MONTRÉAL — Tomas Jirousek, l’étudiant qui a convaincu l’Université McGill d’abandonner le nom «Redmen» — jugé offensant — pour identifier ses équipes sportives masculines, a été nommé major de promotion et a appelé les autres diplômés à combattre la discrimination systémique.
Le jeune homme de 22 ans, d’origine autochtone, a été nommé major de promotion de la faculté des arts, se joignant à une poignée d’autres diplômés des Premières Nations et des Inuits à recevoir un tel honneur.
Bien que la cérémonie de collation des grades ait été raccourcie, et surtout célébrée virtuellement en raison de la pandémie de la COVID-19, Tomas Jirousek a utilisé son discours pour faire référence au mouvement «Black Lives Matter» et aux autres luttes contre les injustices.

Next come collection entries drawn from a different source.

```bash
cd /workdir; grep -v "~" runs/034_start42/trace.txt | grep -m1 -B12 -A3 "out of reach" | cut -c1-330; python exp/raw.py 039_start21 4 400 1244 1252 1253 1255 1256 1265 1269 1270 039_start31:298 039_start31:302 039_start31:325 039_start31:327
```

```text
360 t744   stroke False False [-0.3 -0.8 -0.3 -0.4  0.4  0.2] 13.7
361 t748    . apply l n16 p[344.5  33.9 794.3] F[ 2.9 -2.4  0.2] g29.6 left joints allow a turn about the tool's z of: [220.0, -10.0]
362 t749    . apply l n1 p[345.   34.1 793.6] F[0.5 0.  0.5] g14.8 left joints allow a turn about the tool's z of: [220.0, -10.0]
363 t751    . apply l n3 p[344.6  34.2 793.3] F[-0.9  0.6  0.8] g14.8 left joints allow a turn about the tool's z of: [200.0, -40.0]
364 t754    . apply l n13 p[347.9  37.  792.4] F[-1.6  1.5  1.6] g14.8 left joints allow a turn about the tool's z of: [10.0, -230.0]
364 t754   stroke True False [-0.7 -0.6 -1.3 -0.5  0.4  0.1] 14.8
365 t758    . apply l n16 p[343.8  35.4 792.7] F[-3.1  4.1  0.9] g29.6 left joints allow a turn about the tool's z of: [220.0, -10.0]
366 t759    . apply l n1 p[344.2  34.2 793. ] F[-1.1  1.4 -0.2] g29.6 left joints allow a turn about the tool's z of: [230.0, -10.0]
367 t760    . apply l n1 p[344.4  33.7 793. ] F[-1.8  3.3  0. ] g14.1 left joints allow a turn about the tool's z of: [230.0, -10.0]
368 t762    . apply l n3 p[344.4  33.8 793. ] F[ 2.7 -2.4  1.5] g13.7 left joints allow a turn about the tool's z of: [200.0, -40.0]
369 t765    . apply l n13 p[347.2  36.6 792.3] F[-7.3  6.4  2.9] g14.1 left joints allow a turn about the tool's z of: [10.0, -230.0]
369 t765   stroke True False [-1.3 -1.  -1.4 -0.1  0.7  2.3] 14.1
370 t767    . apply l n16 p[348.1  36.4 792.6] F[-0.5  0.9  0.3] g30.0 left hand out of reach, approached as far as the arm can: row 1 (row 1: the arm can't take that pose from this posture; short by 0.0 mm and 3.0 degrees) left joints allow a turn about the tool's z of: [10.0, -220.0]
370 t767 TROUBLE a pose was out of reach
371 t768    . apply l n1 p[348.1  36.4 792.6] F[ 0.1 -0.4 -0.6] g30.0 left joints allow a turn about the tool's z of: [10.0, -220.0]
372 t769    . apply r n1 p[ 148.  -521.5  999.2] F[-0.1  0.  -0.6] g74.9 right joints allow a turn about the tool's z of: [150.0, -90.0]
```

«Je crois que les étudiants de McGill en particulier sont très bien placés pour lutter contre le racisme systémique et l’oppression systémique qui persistent dans nos communautés», a commenté le jeune homme en entretien téléphonique.
Il a confié que tout en étant fier d’être choisi, il s’est senti triste en pensant à tous les autres étudiants brillants qui n’ont pas eu droit à la même reconnaissance.
«Il y a quelques décennies, la Loi sur les Indiens n’aurait pas permis à un étudiant autochtone d’être admis à McGill sans perdre son statut», a rappelé celui qui est membre de la nation Kainai, appartenant à la Confédération des Pieds-Noirs, en Alberta.
Tomas Jirousek, membre de l’équipe d’aviron, était en première ligne du mouvement étudiant ayant réclamé l’abandon du nom «Redmen» qui désignait autrefois les équipes masculines de l’université anglophone montréalaise.
Pour les Autochtones de la communauté étudiante, cette appellation était perçue comme offensante et aliénante.
L’an dernier, l’Université McGill a annoncé qu’elle abandonnait le nom ayant identifié ses équipes sportives pendant près de cent ans au terme d’un furieux débat entre ses défenseurs et ses détracteurs.
Bien que l’origine du nom puisait son inspiration de la couleur rouge identifiant les équipes et l’université, une référence aux Peuples autochtones est apparue dès les années 1950 quand les athlètes étaient visés par des insultes racistes.
«Le mot « Redmen » est largement reconnu comme un terme offensant par les Peuples autochtones, tels que l’indiquent d’importants dictionnaires anglais», a écrit la principale et vice-chancelière Suzanne Fortier dans sa décision favorable à la demande du mouvement d’opposition.
«Bien que cette définition raciste du mot ne reflète pas les croyances des générations d’athlètes ayant fièrement représenté les couleurs de McGill, nous ne pouvons pas ignorer cette interprétation contemporaine.»
Depuis l’abandon de leur nom, les équipes sportives masculines de l’université ne sont identifiées que par le nom McGill jusqu’à ce qu’une nouvelle appellation soit choisie.
Tomas Jirousek, qui va poursuivre son parcours à la faculté de droit de l’Université de Toronto à l’automne, souligne que cette expérience lui a permis d’apprendre que le racisme demeure bien présent, mais aussi qu’il y a des gens biens qui sont prêts à le combattre.
Au cours de sa campagne de mobilisation, il admet avoir été bouleversé de lire des messages contenant des insultes racistes et prétendant qu’il avait été admis à McGill uniquement parce qu’il est autochtone.
«Ce genre d’attaque personnelle sur mon intelligence en tant qu’Autochtone, sur la capacité d’une personne autochtone comme moi d’accéder à McGill, c’est blessant», a-t-il partagé.
Mais de manière tout aussi importante, le jeune militant dit avoir été encouragé par l’impressionnante vague de soutien que ses collègues étudiants autochtones et lui-même ont reçu de la part d’alliés non autochtones sans qui le changement de nom n’aurait pas été possible.
«On a fait un grand pas vers la réconciliation et cela me rend fier», lance-t-il.
L’Université McGill prévoit tenir une véritable collation des grades l’an prochain, ce qui devrait lui permettre de prononcer la version complète de son discours à titre de major de promotion.